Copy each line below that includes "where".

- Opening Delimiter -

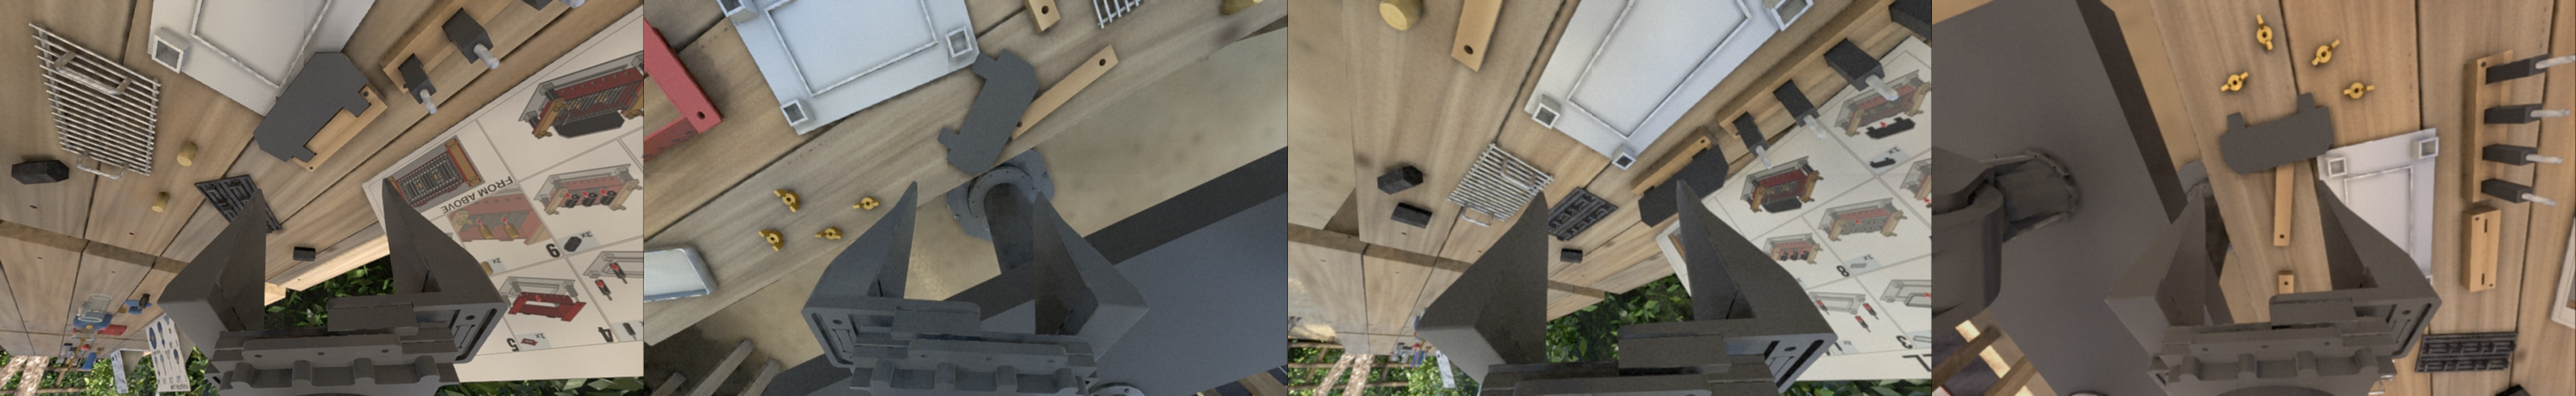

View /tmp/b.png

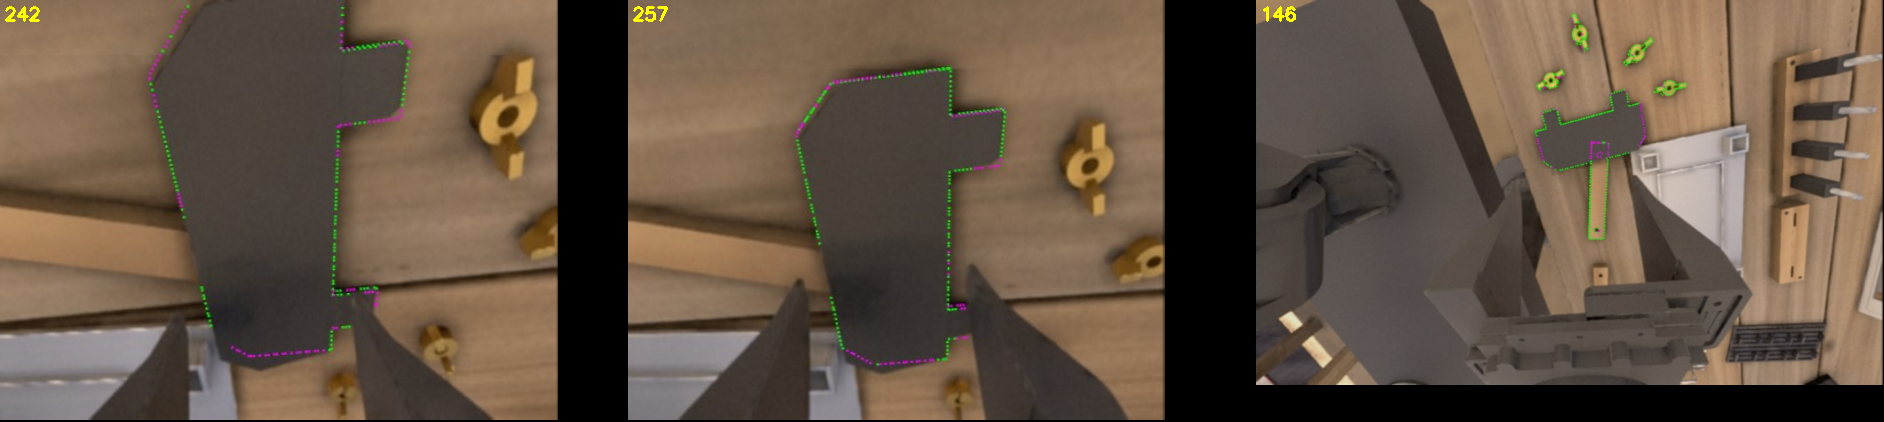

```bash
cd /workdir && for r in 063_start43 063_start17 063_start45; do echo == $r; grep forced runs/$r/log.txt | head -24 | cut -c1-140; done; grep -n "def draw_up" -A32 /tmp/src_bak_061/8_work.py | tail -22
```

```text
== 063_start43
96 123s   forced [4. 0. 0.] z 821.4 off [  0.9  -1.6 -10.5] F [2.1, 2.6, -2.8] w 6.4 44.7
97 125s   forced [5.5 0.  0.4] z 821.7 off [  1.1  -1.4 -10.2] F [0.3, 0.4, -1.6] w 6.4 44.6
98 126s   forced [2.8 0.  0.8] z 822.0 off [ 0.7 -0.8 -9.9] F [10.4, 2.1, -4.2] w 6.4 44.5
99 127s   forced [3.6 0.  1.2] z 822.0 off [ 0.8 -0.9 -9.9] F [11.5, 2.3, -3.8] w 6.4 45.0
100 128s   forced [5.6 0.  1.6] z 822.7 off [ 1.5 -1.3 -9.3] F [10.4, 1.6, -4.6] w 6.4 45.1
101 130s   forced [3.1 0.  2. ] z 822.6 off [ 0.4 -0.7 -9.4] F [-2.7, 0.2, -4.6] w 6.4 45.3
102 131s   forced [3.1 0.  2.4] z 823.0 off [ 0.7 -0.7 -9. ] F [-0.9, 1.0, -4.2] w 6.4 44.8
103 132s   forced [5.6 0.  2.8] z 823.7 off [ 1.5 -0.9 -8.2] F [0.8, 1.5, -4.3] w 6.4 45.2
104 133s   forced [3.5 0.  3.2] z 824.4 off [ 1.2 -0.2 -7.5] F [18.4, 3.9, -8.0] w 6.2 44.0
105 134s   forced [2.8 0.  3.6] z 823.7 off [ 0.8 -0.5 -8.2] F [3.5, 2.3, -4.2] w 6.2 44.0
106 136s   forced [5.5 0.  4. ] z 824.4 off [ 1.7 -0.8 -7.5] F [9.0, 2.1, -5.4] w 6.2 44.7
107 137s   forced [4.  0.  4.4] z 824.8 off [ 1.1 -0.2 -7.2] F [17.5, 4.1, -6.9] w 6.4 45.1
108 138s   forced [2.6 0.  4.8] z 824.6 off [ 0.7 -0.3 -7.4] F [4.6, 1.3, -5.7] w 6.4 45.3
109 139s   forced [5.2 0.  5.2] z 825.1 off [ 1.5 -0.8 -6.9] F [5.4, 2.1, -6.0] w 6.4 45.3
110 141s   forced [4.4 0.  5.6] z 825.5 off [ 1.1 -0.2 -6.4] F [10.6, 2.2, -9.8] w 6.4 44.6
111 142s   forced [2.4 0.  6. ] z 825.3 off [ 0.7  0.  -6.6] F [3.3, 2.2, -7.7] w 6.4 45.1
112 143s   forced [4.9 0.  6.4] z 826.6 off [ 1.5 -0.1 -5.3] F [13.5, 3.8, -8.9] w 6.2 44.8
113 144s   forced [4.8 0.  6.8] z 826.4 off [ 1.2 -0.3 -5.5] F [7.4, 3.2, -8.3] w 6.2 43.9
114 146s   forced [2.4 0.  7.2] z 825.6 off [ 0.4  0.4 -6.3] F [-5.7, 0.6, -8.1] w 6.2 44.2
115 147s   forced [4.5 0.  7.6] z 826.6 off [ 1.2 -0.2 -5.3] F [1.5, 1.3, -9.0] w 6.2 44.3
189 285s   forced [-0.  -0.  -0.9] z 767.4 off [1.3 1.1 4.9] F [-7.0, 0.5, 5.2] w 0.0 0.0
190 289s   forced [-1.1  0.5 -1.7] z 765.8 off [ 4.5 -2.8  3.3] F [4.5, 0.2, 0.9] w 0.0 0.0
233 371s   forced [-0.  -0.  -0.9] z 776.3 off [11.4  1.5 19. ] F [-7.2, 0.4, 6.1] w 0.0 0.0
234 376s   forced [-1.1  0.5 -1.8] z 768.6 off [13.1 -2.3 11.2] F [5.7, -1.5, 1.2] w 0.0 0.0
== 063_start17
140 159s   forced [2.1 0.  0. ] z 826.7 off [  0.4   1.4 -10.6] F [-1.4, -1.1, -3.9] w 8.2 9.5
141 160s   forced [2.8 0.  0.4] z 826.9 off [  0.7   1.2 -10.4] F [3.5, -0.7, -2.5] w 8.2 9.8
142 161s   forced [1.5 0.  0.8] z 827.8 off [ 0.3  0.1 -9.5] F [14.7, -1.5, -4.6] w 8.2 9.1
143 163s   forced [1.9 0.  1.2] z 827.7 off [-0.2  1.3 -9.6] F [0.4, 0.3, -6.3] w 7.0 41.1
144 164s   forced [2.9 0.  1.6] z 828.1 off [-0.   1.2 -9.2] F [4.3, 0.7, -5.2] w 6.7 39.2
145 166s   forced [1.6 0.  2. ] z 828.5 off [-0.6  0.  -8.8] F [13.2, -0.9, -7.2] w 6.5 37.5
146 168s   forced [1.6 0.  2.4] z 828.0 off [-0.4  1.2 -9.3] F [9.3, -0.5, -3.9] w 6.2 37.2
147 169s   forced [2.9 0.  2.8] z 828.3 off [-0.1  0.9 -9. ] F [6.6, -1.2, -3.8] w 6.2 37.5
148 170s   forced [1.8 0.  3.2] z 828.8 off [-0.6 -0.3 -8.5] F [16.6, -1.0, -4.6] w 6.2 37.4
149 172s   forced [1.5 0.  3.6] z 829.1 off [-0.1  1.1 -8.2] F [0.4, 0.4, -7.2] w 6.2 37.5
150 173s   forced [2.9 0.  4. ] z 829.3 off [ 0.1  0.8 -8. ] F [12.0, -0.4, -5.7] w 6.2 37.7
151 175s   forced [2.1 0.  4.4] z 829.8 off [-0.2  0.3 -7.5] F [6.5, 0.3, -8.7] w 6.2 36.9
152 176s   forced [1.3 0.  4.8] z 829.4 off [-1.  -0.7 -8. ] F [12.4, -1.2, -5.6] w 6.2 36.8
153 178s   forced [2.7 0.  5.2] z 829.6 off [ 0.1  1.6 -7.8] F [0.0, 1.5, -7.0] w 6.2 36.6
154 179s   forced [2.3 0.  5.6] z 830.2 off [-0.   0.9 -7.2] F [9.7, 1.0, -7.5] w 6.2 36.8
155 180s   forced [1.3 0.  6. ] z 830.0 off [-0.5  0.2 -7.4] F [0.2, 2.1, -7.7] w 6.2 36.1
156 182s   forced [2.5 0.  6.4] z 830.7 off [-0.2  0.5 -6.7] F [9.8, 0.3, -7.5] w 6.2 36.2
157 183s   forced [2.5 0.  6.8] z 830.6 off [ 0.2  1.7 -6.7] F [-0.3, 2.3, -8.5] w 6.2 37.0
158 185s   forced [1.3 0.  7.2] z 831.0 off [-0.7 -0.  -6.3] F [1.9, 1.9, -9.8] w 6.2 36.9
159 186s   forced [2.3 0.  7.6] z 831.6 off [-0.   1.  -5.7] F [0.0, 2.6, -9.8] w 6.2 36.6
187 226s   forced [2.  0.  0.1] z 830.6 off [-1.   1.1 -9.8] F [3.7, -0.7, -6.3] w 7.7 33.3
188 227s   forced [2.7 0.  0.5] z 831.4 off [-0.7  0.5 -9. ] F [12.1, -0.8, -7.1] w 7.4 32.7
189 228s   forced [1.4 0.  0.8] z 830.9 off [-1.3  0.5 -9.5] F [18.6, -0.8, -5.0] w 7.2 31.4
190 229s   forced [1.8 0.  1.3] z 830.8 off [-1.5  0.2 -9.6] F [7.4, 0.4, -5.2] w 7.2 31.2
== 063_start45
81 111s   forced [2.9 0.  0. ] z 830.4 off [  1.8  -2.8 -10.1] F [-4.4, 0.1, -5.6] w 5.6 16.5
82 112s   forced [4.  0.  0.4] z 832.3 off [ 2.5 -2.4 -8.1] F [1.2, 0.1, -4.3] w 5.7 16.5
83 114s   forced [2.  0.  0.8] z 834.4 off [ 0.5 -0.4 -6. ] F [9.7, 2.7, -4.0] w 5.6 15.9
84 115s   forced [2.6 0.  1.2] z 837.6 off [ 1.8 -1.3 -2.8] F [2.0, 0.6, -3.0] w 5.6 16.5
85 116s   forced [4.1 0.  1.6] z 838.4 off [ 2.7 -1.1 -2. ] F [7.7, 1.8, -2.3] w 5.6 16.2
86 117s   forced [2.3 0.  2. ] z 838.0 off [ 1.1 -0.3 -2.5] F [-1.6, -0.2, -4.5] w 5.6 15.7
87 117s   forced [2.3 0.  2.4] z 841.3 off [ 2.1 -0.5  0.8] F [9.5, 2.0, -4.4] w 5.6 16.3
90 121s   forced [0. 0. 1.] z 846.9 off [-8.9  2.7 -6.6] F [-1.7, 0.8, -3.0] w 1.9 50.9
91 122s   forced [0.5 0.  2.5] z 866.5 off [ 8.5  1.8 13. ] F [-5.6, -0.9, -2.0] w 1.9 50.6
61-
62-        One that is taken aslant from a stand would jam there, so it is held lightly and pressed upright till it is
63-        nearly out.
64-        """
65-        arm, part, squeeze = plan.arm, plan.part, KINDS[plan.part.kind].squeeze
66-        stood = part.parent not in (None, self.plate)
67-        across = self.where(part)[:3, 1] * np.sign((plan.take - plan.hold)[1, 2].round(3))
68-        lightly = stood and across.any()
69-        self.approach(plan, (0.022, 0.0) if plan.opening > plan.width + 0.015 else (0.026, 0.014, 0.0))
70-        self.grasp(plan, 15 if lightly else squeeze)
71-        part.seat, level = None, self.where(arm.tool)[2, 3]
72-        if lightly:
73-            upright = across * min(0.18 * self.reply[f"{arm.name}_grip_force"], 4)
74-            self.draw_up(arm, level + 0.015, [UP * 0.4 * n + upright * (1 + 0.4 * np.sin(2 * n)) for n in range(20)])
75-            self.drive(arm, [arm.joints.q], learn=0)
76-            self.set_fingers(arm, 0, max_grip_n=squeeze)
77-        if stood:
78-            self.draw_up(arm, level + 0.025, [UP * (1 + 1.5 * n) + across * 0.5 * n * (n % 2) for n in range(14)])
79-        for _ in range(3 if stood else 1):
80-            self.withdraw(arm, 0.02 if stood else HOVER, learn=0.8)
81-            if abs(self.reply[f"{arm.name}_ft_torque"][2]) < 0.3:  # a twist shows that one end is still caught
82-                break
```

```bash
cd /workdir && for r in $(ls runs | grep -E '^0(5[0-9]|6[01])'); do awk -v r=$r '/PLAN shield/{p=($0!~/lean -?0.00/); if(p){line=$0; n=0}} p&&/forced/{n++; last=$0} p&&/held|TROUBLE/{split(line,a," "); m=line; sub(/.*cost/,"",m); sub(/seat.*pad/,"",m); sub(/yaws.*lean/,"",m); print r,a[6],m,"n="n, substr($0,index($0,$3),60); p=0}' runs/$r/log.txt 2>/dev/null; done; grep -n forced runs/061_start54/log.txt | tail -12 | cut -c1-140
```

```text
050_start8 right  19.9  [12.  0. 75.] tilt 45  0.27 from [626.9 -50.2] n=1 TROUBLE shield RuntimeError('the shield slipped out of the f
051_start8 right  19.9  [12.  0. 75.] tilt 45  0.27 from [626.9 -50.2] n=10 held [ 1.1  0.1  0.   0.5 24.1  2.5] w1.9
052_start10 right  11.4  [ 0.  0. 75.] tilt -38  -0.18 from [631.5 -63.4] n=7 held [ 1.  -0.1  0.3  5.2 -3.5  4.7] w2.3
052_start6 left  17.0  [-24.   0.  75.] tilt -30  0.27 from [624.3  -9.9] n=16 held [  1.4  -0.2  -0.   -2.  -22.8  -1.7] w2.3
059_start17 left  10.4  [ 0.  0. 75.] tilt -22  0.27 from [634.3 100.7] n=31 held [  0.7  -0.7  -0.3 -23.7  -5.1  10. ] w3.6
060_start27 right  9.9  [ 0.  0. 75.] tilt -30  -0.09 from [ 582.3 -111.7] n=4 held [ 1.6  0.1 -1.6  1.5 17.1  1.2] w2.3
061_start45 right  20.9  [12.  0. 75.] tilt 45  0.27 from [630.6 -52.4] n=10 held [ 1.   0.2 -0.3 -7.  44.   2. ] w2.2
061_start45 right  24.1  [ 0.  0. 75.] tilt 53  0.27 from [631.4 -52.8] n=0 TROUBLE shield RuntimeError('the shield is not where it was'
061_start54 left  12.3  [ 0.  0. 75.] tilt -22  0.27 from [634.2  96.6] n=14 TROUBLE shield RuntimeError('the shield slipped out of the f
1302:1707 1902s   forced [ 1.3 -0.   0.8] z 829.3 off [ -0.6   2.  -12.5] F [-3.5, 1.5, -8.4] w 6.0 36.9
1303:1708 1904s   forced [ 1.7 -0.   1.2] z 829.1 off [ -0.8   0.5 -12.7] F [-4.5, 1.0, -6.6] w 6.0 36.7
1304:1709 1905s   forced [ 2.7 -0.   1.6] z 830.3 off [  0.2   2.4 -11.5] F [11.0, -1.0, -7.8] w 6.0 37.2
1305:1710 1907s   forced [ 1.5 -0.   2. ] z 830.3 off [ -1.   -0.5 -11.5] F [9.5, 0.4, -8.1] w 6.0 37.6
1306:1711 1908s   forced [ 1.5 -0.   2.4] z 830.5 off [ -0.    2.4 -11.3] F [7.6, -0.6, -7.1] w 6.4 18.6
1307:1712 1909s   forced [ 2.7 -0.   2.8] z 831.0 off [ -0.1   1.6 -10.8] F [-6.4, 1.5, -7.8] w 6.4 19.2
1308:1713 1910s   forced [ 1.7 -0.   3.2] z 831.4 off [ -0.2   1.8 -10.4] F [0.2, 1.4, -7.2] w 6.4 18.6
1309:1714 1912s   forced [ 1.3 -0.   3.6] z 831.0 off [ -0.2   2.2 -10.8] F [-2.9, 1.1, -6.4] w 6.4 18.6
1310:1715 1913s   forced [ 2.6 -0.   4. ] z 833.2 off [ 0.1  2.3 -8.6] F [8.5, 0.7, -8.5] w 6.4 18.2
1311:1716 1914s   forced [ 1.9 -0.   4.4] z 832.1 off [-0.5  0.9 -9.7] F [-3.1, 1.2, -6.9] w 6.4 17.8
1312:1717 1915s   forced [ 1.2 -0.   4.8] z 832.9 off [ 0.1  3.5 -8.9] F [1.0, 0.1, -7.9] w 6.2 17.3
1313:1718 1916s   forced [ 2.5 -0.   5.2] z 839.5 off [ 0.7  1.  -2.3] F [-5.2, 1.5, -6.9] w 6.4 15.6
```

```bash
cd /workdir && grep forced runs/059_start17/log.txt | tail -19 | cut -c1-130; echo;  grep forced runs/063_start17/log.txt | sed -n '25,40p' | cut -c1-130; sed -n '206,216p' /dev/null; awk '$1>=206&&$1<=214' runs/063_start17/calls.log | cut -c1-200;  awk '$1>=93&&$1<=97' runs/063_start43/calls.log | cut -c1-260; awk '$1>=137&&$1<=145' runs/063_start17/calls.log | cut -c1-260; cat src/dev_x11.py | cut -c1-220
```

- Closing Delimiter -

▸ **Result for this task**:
67-        across = self.where(part)[:3, 1] * np.sign((plan.take - plan.hold)[1, 2].round(3))
71-        part.seat, level = None, self.where(arm.tool)[2, 3]
061_start45 right  24.1  [ 0.  0. 75.] tilt 53  0.27 from [631.4 -52.8] n=0 TROUBLE shield RuntimeError('the shield is not where it was'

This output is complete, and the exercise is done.